Lanza F L
Am J Med. 1984 Jul 13;77(1A):19-24. doi: 10.1016/s0002-9343(84)80014-5.
The toxic effects of aspirin and other nonsteroidal anti-inflammatory drugs (NSAIDs) were endoscopically evaluated in several studies conducted between 1975 and 1983 and involving 843 normal volunteers. Anti-inflammatory doses of acetylsalicylic acid (2,400 and 3,900 mg/day) consistently produced significantly more mucosal injury than did any of the newer NSAIDs. Buffering did not reduce the degree of damage. Little or no mucosal injury was seen with placebo, "pro drugs," enteric-coated aspirin, or 1,200 mg/day of ibuprofen (Motrin, Upjohn). However, varying degrees of generally dose-dependent mucosal injury were evident with larger doses of ibuprofen, naproxen, tolmetin sodium, and indomethacin. The amount of mucosal damage after 2,400 mg/day of ibuprofen did not increase when 4,800 mg daily was administered. Duodenal injury corresponded to gastric injury, but it was generally less severe. Short-term studies of one to three days indicated that ibuprofen produced little or no injury when given at a dose of 2,400 mg for one day or 1,600 mg/day for three days. No relation was noted between subjective symptoms and endoscopic findings.

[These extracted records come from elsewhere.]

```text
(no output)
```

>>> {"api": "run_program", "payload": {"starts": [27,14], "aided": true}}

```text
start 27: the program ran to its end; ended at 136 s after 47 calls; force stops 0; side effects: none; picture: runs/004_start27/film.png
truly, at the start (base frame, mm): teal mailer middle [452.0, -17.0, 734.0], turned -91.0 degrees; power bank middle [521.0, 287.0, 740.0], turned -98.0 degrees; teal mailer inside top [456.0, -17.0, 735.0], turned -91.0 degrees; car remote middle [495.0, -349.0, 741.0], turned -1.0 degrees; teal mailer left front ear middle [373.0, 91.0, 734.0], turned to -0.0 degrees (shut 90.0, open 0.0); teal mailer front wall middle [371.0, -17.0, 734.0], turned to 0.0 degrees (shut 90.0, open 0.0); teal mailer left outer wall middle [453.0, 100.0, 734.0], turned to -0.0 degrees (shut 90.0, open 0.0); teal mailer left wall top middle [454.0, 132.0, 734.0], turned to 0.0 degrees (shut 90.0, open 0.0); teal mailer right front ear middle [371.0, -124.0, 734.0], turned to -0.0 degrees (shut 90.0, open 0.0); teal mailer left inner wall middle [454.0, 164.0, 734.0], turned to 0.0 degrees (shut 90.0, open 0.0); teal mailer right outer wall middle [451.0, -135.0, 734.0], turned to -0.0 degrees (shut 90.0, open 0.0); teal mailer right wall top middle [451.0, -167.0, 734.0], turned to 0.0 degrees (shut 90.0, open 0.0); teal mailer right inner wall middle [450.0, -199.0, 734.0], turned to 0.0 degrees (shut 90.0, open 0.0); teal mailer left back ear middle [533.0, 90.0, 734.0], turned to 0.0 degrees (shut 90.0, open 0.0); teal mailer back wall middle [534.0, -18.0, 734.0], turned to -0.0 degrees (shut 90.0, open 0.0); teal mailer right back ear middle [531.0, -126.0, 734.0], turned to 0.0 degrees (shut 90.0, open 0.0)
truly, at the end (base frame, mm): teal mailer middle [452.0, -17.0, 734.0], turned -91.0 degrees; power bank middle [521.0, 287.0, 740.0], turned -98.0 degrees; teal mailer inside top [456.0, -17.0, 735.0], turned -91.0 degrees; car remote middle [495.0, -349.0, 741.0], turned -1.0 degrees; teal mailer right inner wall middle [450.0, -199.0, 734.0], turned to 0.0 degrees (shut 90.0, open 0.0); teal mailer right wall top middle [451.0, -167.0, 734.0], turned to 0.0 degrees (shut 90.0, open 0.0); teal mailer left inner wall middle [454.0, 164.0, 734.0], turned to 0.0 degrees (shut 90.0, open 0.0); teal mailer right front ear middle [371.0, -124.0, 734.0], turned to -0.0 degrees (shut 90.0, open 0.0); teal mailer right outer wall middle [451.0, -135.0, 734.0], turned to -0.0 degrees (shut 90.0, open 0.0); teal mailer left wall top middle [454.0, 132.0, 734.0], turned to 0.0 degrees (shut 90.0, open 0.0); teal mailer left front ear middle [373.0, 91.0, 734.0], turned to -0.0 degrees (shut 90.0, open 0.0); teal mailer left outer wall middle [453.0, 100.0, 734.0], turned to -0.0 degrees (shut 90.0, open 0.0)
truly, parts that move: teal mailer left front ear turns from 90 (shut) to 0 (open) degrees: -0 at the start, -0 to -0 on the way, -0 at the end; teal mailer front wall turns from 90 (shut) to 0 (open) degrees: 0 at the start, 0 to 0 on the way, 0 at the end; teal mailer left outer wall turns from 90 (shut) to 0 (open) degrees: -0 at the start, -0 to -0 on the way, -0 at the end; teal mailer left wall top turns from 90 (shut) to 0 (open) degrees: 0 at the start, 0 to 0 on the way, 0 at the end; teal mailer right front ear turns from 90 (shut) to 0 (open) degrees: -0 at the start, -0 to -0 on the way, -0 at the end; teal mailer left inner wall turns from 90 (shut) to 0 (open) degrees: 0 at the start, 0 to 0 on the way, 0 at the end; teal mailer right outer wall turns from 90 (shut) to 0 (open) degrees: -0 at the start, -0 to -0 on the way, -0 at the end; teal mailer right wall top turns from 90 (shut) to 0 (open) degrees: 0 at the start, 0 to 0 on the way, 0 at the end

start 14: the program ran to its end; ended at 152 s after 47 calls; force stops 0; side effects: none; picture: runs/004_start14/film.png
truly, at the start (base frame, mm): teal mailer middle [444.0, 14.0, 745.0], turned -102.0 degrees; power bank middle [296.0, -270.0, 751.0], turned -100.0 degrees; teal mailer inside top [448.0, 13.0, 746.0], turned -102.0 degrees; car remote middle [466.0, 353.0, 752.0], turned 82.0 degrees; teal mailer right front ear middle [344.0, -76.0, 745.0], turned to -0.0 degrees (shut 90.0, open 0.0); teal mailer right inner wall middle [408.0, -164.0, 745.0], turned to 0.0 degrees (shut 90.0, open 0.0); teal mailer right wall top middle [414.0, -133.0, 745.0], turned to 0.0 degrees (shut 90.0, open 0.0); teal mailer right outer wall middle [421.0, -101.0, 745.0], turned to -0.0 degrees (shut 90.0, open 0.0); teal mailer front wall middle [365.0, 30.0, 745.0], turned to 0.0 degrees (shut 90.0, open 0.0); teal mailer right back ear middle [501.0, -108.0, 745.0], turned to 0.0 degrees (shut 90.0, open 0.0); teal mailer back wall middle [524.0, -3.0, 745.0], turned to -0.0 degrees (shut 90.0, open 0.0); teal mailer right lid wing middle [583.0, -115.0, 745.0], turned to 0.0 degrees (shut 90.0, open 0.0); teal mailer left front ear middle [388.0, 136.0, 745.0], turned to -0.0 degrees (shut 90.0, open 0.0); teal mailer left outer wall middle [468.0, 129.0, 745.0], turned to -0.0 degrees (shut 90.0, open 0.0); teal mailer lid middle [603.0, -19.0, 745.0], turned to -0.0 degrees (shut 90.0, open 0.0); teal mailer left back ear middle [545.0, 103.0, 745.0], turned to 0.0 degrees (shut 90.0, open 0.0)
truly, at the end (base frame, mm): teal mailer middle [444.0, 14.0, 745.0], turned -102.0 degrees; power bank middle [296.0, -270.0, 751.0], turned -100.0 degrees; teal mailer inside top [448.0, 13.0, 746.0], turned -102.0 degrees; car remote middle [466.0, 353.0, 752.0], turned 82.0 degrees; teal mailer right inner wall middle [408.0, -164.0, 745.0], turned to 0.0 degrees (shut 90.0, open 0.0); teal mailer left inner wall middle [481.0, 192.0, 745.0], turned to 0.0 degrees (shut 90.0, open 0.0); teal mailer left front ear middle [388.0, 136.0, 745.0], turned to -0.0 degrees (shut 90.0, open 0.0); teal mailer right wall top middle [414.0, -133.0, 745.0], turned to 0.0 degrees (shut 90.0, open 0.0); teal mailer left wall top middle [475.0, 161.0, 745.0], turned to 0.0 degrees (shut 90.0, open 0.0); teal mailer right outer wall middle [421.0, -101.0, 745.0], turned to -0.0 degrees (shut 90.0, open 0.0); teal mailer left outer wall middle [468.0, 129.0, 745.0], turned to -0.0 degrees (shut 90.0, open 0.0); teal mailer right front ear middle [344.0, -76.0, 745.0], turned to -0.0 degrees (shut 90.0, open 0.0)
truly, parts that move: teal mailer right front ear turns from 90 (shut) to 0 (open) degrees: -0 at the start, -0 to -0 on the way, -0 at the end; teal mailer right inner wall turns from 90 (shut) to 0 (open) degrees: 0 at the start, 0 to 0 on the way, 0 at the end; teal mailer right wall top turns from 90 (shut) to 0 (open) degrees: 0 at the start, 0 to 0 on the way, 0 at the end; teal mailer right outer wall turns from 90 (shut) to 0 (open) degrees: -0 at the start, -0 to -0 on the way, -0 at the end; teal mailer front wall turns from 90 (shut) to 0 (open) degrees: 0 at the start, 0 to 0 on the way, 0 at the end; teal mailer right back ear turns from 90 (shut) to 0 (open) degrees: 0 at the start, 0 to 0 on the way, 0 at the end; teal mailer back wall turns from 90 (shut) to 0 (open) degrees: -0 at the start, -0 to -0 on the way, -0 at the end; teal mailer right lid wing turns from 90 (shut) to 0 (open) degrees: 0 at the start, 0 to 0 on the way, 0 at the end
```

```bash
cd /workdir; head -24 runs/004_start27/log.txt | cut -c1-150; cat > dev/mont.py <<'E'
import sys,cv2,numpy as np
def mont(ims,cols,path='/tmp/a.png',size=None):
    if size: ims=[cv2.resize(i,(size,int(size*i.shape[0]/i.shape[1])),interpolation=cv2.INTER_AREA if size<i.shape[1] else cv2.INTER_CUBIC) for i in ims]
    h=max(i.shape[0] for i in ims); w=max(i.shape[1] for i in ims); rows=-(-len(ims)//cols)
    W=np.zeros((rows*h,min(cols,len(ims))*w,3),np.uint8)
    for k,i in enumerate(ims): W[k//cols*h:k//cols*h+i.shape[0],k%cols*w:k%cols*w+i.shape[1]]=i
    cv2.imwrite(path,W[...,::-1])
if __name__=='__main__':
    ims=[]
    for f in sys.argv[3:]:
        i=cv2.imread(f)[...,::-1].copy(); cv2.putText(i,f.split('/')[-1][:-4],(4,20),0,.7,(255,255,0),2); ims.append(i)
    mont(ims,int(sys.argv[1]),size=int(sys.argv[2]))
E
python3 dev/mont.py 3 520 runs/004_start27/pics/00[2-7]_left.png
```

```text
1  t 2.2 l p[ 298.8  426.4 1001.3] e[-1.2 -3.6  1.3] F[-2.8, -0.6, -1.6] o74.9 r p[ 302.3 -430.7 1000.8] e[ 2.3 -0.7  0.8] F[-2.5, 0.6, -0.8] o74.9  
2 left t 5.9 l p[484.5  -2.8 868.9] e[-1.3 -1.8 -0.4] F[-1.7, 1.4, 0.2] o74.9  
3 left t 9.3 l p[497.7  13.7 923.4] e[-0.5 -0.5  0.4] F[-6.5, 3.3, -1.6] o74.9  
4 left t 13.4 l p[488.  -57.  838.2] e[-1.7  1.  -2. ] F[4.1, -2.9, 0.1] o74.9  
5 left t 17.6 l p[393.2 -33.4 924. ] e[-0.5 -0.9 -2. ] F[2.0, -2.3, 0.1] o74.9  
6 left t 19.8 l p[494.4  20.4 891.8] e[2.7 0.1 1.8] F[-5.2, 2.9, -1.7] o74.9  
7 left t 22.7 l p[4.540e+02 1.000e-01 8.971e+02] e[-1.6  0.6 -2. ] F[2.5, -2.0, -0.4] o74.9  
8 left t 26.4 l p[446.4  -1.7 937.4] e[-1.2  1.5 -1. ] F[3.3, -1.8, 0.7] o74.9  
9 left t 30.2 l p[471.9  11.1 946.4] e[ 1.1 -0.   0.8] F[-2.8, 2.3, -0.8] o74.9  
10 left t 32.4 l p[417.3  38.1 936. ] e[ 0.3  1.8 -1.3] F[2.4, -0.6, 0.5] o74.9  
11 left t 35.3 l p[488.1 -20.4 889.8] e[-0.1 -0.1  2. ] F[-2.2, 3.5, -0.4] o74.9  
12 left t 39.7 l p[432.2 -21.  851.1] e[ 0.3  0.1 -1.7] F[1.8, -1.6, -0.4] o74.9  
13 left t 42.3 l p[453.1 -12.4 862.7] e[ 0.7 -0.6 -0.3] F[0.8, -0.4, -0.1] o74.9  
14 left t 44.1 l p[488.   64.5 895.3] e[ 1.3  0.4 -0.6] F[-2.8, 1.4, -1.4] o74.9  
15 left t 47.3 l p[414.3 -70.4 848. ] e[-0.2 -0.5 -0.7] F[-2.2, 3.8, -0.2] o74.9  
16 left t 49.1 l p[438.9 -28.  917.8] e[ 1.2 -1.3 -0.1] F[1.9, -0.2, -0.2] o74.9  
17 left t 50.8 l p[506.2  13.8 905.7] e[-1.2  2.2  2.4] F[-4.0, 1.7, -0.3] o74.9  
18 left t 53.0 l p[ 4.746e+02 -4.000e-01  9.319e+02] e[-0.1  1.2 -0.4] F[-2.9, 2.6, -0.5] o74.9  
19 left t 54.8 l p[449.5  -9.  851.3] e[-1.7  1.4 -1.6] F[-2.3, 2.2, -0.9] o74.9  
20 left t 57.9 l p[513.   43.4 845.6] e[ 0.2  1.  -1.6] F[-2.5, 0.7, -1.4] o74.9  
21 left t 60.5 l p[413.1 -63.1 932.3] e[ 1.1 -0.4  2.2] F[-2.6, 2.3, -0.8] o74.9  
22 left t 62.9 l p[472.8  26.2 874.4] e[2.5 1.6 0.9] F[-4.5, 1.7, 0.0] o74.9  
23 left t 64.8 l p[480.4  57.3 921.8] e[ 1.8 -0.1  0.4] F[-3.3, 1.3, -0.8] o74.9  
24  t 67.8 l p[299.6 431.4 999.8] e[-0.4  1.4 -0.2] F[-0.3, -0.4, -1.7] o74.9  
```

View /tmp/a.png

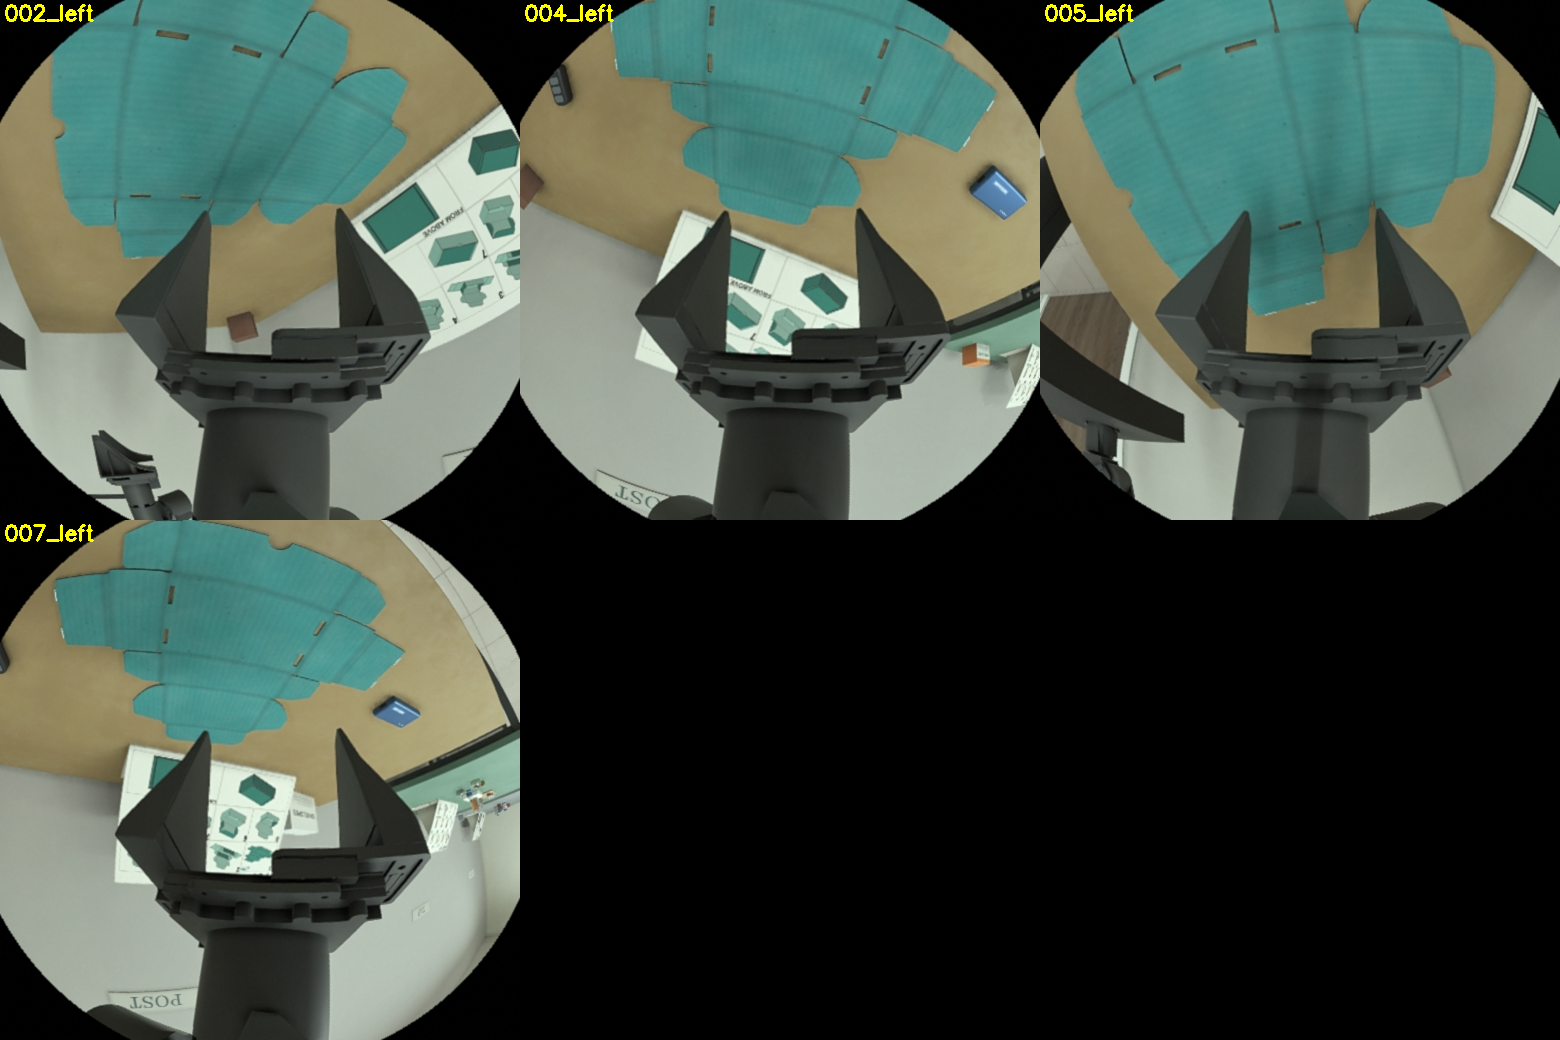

在1975年至1983年间开展的多项研究中,对843名正常志愿者进行了内镜检查,以评估阿司匹林和其他非甾体抗炎药(NSAIDs)的毒性作用。与任何一种新型NSAIDs相比,抗炎剂量的乙酰水杨酸(2400和3900毫克/天)始终会导致明显更多的黏膜损伤。缓冲处理并不能减轻损伤程度。使用安慰剂、“前体药物”、肠溶阿司匹林或1200毫克/天的布洛芬(莫特林,优普强公司)时,几乎未见或未见黏膜损伤。然而,使用较大剂量的布洛芬、萘普生、托美丁钠和吲哚美辛时,会出现不同程度的、通常与剂量相关的黏膜损伤。当布洛芬剂量从2400毫克/天增加到4800毫克/天时,黏膜损伤量并未增加。十二指肠损伤与胃损伤情况相符,但一般程度较轻。为期1至3天的短期研究表明,布洛芬剂量为2400毫克/天服用1天或1600毫克/天服用3天时,几乎不会造成损伤。主观症状与内镜检查结果之间未发现关联。